- Born: Tłʼatsoh Arizona, US
- Died: Arizona, US
- Education: Self-taught
- Known for: Painting
- Patrons: Matthew Murphy

= Klah Tso =

Navajo painter active in the 1910s in Arizona

Klah Tso (mid-19th – early 20th century) was a Navajo painter. He is considered a pioneer Navajo easel painter, and was one of several proto-modern Navajo artists.

==Background==
Klah Tso was also known as Big Lefthanded, Big Lefthanded Chou, or Old Hostin Claw. He should not be confused with Hastiin Klah, the Navajo weaver, or Choh, the Navajo graphic artist. He lived near Tuba City, Arizona, or possibly Indian Wells. He was a traditional singer.

==Artwork==
From around 1902 to 1915, Klah Tso created equestrian and ceremonial paintings using natural pigments applied with a stick. The Navajo agent and trader, Matthew M. Murphy collected 29 of Klah Tso's sandpaintings, which were believed to be created between 1905 and 1912. The selling of his artwork to Murphy was a major part of what marked Klah Tso's work as proto-modern, as past Navajo artwork was only made for the use of the cultural group.

Klah Tso also adopted a variety of Western materials such as oil, gouache, tempera, and colored pencil. He painted representational, narrative works on brown cotton cloth.

Several of Klah Tso's works are in the collections of the National Anthropological Archives. The Ride portrays a line of Navajo riders following a man with a ceremonial staff. There is no background but the horses are kicking up a cloud of dust on the tan-dyed cotton cloth background. While some of his works are secular in subject matter, many portray Navajo ceremonies.

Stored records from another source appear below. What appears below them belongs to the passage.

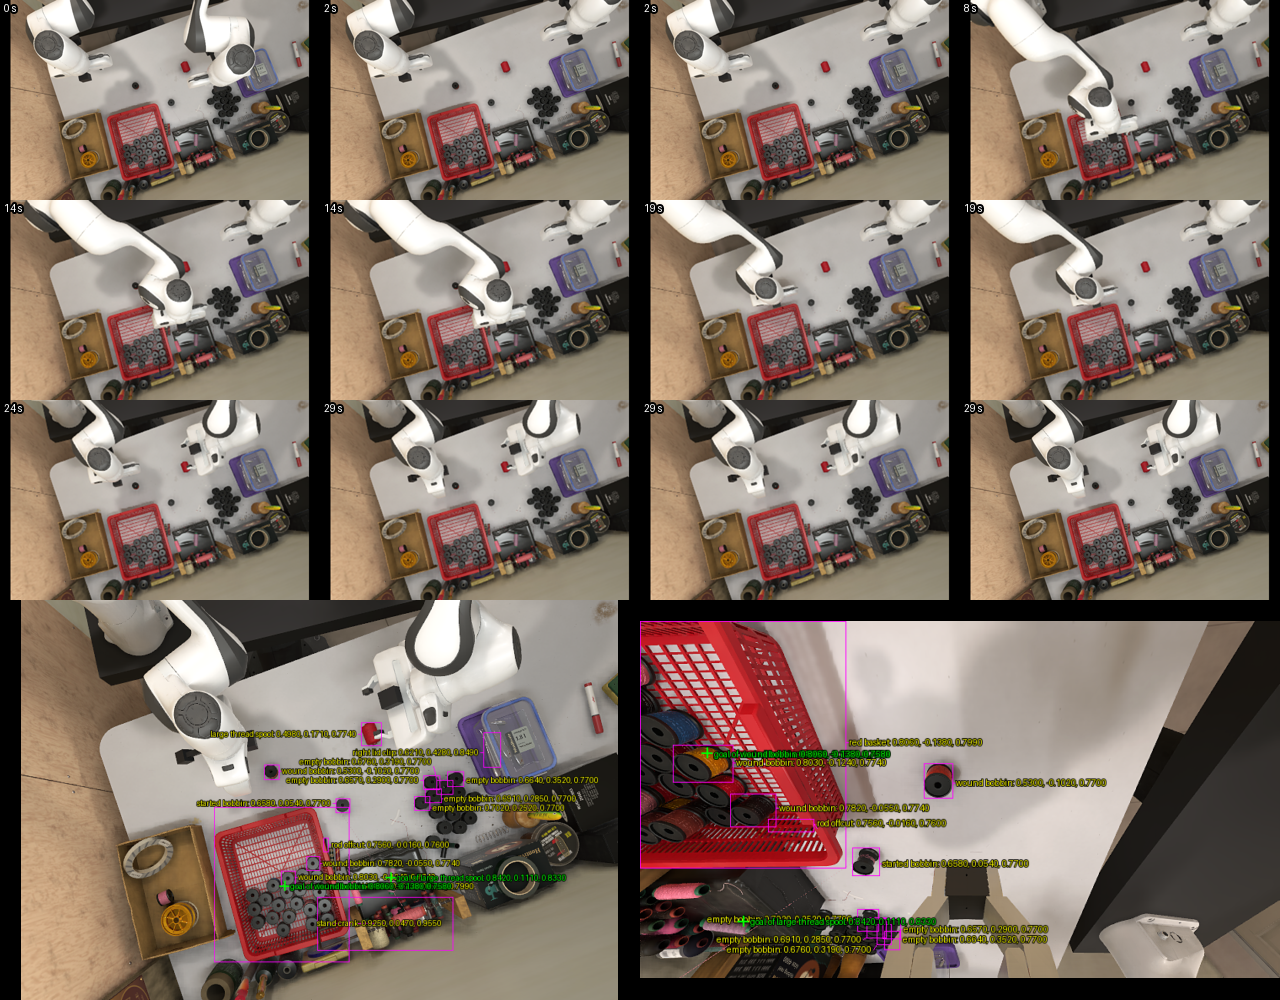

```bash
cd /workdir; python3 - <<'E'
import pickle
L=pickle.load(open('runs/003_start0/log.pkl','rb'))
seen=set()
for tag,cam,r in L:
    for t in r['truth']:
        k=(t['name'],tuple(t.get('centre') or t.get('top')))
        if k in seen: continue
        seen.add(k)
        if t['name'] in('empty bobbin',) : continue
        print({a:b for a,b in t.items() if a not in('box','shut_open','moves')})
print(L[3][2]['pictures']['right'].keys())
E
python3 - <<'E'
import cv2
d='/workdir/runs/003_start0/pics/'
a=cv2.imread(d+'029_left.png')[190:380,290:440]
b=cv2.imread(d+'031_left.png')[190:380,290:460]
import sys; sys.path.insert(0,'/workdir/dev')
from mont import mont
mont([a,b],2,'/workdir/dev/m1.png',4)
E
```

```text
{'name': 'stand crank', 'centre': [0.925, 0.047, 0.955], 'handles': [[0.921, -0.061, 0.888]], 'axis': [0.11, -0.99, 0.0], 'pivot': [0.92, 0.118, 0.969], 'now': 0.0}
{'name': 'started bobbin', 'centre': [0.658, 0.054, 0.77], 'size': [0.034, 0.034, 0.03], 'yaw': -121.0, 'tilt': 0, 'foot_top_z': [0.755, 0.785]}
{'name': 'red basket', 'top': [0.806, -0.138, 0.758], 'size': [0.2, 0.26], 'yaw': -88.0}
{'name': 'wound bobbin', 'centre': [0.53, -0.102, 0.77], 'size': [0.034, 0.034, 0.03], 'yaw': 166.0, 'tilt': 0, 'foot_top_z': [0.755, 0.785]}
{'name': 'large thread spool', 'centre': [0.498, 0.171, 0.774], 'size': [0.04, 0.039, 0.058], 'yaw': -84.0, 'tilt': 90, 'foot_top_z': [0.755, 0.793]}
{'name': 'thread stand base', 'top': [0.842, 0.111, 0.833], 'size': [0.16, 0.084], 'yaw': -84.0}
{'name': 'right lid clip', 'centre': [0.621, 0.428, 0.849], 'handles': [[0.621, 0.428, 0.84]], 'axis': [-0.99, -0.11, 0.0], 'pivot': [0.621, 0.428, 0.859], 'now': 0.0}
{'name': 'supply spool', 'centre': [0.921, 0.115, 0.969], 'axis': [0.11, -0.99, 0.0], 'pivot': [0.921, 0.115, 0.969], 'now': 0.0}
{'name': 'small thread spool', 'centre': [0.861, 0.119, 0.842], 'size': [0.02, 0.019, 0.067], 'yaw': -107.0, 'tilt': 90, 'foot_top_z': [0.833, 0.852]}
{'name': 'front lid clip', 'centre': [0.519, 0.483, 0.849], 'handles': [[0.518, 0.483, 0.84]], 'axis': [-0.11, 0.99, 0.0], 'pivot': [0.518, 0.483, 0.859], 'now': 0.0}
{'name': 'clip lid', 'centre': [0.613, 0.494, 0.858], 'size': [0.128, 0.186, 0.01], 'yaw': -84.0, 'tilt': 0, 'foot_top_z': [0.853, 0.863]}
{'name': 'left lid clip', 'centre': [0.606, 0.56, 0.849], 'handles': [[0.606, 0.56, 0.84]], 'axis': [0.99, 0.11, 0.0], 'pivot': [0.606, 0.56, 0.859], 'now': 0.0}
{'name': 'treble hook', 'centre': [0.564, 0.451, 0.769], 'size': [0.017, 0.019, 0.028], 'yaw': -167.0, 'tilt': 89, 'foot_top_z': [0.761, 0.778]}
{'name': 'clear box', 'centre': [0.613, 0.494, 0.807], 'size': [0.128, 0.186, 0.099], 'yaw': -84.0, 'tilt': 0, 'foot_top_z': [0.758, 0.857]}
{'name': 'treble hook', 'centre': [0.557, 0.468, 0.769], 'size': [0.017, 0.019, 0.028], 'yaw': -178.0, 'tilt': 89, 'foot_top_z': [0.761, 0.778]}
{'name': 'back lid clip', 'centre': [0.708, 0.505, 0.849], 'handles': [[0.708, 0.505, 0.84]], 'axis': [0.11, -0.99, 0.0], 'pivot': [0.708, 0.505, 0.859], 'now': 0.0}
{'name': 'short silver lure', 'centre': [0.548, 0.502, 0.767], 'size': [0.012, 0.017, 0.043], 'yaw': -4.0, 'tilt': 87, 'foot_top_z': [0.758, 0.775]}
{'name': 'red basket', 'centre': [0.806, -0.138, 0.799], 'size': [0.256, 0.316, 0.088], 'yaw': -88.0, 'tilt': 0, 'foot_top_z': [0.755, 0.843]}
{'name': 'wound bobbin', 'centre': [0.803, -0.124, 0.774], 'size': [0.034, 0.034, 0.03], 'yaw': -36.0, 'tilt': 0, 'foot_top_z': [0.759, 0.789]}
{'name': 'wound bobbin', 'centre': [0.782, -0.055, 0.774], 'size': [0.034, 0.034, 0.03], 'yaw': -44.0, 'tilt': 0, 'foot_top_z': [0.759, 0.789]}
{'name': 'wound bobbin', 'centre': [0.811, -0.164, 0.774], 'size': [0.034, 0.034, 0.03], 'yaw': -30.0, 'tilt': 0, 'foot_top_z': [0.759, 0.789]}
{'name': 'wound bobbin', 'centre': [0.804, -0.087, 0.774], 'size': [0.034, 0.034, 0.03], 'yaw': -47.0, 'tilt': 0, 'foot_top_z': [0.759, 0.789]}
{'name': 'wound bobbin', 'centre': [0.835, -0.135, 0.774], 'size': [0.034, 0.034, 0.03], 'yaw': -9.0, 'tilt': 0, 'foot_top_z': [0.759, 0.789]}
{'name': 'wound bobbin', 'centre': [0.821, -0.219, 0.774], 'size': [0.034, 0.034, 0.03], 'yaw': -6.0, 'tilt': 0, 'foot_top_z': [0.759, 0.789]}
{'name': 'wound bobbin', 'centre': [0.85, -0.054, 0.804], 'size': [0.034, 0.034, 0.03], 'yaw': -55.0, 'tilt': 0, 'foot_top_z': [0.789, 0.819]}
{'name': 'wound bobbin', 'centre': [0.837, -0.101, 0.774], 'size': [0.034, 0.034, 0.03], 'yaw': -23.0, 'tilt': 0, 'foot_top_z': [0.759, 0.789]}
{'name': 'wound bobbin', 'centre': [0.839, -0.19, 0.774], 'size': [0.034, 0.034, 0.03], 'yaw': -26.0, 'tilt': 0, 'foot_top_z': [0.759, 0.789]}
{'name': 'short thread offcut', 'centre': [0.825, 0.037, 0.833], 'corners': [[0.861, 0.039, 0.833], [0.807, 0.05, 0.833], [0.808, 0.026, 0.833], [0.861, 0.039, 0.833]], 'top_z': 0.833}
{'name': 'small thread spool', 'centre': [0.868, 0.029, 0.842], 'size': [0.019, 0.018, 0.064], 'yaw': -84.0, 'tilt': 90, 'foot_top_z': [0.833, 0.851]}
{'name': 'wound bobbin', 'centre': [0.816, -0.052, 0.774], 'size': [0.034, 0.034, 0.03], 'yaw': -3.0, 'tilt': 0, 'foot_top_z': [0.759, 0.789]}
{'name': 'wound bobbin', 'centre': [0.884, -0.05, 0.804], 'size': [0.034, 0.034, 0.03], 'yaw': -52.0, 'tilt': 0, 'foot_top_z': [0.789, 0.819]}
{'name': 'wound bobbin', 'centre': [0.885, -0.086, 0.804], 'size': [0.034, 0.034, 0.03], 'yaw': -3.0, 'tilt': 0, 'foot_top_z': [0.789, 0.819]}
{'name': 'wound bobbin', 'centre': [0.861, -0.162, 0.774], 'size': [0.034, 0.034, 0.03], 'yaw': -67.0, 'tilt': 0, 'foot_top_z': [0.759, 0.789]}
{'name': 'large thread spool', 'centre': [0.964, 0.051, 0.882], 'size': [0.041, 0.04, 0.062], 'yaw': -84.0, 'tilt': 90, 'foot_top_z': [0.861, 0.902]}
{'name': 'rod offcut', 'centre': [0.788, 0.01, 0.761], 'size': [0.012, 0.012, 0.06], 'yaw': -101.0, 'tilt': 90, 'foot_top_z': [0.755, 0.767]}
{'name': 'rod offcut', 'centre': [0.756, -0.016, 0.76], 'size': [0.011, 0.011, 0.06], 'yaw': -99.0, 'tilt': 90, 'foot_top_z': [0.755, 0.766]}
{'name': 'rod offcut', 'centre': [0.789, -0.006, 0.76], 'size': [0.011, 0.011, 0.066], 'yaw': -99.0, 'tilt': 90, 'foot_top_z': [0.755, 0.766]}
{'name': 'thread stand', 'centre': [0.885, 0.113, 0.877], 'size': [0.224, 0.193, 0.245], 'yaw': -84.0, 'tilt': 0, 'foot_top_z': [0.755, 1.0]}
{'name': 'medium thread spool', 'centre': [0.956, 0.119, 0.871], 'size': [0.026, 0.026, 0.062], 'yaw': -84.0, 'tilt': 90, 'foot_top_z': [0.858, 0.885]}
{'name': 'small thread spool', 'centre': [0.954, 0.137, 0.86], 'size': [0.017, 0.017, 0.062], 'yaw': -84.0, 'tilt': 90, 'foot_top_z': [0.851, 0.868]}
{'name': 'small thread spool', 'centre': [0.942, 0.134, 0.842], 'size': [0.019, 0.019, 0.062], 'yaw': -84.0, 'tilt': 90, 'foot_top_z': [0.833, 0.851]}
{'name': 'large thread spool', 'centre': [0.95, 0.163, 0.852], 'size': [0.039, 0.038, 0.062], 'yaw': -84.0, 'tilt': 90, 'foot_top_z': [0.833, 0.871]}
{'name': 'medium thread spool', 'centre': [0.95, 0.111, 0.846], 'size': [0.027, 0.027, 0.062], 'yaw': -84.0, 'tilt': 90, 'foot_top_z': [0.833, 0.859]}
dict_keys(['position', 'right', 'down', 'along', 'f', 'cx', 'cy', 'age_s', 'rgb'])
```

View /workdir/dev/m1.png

Jeanne O. Snodgrass wrote that he created, "one of the loveliest known early American Indian paintings" to be seen by non-Natives. His work is also in the Museum of Northern Arizona, Katherine Harvey Collection in Flagstaff, Arizona. Navajo Feather Dance is one of many sandpaintings originally collected by Murphy, and portrays two dancing figures, each with its own ground line showing that each lives within a very specific environment that is theirs alone. The figures in this work have naturalistic proportions which is atypical of traditional Navajo artwork and is yet another sign of a transition to a more modern style.